No Cowboys without Kansas

I was born in raised in Colony, Kansas and if I have my say, I'll be buried in Anderson County Kansas. I'm exceptionally proud of my home, The Wheat State, and love coming across headlines that praise my great state. I love it even more when my rodeo and Western background are highlighted, which is exactly what I found in this article by Becky Tanner of the Wichita Eagle.

I've posted the whole article below -- I smiled most of the time I read it -- like I said, I'm very proud to be a cowgirl from Kansas :) I've highlighted my favorite parts below. Please, please, please read the whole thing, it's fantastic. Even if you're not from Kansas, it'll make any Westerner, cowboy or cowgirl puff up with pride.

Ideal of the Cowboy Lives on in Kansas
Becky Tanner

“The typical cowboy. . . . . . is a bad man to handle. Armed to the teeth, well mounted, and full of their favorite beverage, the cowboys will dash through the principal streets of a town, yelling. . . . This they call 'cleaning out a town.' " — Kansas newspaper, 1882

But Kansas gave the Old West everything iconic that westerners hold dear: The boot. The hat. The cowgirl.

The Marlboro Man, Matt Dillon, Wyatt Earp, Bat Masterson, Buffalo Bill, Billy the Kid.

Lee jeans. Sheplers. And songs.

But while the evolution of the West began from Kansas, it seldom draws the recognition of other states. “The challenge for Kansas is that we are not the only western state out there,” said Jay Price director of the public history program at Wichita State University.

“Texas can be western, New Mexico is western, Arizona, Nevada, Wyoming and Colorado — all these places claim to be western and in some ways pull it off better than we can and are certainly able to market it more,” Price said. “We are simply not the only jeans in town when it comes to being western.”

Perhaps, after nearly a century and a half, the Old West has become a state of mind.

“Anymore, Kansas seems to be like a border state. When people think of the Old West they think farther west,” said David Flask, director of Old Cowtown Museum in Wichita.

But, Flask said, there are people out there who know Kansas was the cradle of the Old West. “The international tourist knows exactly where we fit,” Flask said. “They are big Old West fans and have done their research and know we are the Old West.

Kansans? Not so much.

“The biggest population that we have the hardest time convincing is the people who live here,” he said. “For a long time, if you were western, it meant you were backward. The goal was to promote us as a big, modern place with airplanes as opposed to capitalizing on our history.”

Talk with enough rural Kansans, though, and chances are the Old West still resonates.

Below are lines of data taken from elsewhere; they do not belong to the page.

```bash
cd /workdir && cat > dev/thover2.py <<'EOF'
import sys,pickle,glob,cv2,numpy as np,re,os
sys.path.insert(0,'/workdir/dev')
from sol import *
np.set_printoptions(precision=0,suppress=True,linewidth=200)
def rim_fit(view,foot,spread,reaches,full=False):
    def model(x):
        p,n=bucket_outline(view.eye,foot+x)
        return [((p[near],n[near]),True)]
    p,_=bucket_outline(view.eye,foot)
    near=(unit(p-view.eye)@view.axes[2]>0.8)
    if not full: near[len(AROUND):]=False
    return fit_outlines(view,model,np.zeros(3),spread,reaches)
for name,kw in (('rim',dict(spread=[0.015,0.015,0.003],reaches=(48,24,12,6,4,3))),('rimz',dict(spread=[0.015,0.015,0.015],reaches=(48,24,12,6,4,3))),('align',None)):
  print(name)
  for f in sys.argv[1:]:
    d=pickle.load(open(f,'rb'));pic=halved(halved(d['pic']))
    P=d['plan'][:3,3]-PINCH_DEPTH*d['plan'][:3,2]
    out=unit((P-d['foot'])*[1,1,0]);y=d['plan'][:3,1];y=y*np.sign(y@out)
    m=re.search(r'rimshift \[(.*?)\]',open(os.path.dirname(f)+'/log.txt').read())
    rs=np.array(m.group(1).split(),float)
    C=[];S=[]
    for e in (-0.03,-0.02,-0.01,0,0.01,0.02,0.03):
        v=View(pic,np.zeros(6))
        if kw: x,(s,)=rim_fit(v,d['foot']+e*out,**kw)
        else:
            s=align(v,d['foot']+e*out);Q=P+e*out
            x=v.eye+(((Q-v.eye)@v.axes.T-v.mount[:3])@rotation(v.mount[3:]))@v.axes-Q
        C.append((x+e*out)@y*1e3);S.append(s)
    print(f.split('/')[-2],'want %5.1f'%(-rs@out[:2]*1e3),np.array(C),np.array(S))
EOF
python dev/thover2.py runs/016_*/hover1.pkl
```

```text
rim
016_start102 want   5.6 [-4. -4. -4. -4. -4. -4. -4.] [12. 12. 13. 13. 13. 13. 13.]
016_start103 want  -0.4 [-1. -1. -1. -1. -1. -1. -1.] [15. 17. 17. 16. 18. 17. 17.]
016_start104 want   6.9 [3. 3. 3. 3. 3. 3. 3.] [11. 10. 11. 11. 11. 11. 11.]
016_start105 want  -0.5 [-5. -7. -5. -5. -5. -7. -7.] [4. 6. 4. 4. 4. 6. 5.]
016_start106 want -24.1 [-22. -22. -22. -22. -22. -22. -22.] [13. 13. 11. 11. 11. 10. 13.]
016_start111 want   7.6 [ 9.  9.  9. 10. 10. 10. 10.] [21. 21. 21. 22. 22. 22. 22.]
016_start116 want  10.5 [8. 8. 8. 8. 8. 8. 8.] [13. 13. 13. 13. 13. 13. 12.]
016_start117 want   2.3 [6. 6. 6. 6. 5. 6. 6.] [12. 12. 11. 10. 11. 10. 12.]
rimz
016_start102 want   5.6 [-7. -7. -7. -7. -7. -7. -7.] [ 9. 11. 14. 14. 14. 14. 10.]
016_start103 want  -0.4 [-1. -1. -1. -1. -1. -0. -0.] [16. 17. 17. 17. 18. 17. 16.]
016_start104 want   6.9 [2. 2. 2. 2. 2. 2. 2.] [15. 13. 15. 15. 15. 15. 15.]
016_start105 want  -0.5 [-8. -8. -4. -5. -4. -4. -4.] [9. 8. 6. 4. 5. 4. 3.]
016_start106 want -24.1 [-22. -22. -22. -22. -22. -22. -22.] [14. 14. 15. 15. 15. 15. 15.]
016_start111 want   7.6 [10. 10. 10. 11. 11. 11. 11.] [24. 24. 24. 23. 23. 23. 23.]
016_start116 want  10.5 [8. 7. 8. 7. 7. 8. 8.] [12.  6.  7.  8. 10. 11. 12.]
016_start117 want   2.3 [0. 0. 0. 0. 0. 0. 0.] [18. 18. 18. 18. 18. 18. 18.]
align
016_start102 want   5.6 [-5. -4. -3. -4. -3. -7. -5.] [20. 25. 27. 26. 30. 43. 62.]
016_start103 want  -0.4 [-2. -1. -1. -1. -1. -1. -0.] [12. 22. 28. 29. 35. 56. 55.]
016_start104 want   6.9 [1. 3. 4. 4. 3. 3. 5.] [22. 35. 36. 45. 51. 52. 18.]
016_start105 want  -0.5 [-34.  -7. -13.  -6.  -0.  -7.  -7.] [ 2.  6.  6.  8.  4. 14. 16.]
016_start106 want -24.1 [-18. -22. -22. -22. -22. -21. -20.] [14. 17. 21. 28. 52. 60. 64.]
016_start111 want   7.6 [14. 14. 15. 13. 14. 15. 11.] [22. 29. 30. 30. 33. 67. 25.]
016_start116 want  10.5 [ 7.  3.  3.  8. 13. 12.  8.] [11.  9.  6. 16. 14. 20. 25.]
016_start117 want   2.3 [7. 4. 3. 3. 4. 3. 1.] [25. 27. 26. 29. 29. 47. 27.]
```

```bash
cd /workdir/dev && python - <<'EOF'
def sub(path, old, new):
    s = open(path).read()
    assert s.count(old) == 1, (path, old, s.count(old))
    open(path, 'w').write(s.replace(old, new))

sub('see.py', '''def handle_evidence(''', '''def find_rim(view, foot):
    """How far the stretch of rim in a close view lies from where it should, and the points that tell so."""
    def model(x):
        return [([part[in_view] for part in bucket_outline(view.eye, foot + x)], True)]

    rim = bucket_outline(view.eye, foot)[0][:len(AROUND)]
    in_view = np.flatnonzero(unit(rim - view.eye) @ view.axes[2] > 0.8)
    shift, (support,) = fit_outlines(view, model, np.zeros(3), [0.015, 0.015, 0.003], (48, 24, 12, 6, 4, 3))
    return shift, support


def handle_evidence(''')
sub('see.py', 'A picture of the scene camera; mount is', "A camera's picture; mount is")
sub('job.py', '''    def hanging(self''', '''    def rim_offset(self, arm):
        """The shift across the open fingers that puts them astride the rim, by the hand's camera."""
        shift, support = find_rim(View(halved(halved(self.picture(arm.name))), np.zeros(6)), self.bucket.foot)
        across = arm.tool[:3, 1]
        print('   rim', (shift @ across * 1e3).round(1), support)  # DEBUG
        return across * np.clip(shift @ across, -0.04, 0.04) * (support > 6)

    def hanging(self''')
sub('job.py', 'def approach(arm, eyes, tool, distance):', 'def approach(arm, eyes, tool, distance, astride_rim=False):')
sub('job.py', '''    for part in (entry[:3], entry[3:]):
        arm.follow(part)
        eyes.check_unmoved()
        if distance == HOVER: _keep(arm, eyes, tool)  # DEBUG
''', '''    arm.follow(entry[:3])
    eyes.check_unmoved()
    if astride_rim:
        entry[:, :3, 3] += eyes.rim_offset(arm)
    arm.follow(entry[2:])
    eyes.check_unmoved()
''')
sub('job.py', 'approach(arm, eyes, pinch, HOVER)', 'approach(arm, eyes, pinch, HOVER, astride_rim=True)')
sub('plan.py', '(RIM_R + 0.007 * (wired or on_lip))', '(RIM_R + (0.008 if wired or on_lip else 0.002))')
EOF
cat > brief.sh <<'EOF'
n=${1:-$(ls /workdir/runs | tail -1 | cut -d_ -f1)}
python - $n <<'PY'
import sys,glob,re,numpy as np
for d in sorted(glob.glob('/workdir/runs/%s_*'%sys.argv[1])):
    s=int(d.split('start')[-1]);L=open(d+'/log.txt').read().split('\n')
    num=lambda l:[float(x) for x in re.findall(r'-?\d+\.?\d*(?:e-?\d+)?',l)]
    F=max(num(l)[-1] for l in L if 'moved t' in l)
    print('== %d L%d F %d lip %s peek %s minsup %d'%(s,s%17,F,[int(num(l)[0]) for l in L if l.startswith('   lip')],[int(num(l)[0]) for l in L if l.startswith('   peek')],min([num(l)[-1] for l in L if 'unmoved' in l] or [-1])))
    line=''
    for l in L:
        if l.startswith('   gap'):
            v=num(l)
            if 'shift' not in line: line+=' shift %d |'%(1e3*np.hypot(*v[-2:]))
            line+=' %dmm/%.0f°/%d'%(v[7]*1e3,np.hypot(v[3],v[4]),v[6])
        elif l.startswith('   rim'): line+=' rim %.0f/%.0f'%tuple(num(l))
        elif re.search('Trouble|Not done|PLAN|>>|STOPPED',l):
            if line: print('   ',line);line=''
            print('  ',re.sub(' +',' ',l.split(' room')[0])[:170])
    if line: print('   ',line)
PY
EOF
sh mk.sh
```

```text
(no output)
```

Jim Hoy, director of the Center for Great Plains Studies at Emporia State University, remembers the shock he had the first time he gazed at a map of the Old West and Kansas wasn’t included.

“They’d just wiped us out,” he said. Blame Hollywood. Blame marketing campaigns.

Think about all the old westerns: Dodge City’s Matt Dillon in “Gunsmoke” rode with mountains as his backdrop; Kevin Costner’s “Dances With Wolves” had Kansas fort names, and even the lead character, Lt. John Dunbar, was a real Kansan, but the movie was filmed in the Dakotas.
And, the Marlboro Man — Wayne Dunafon, from a ranch in northeast Kansas near Wamego and Westmoreland — became an American icon from 1964 to 1978 when he wore a long shearling duster, chaps and a Stetson hat.

“Those icons of the West wouldn’t be without Kansas,” Hoy said. “There wouldn’t be the cowboy, the boot or the hat. The cowboy was born on the dusty Chisholm Trail.”

The world is plenty full of faux and wannabe cowboys. The 1950s and 1960s brought with them TV shows such as “Gunsmoke,” “Bat Masterson” and “Wyatt Earp.” The 1970s brought in the “Urban Cowboy” look. For some Kansans in their 50s and 60s, that look took a permanent hold, Hoy said.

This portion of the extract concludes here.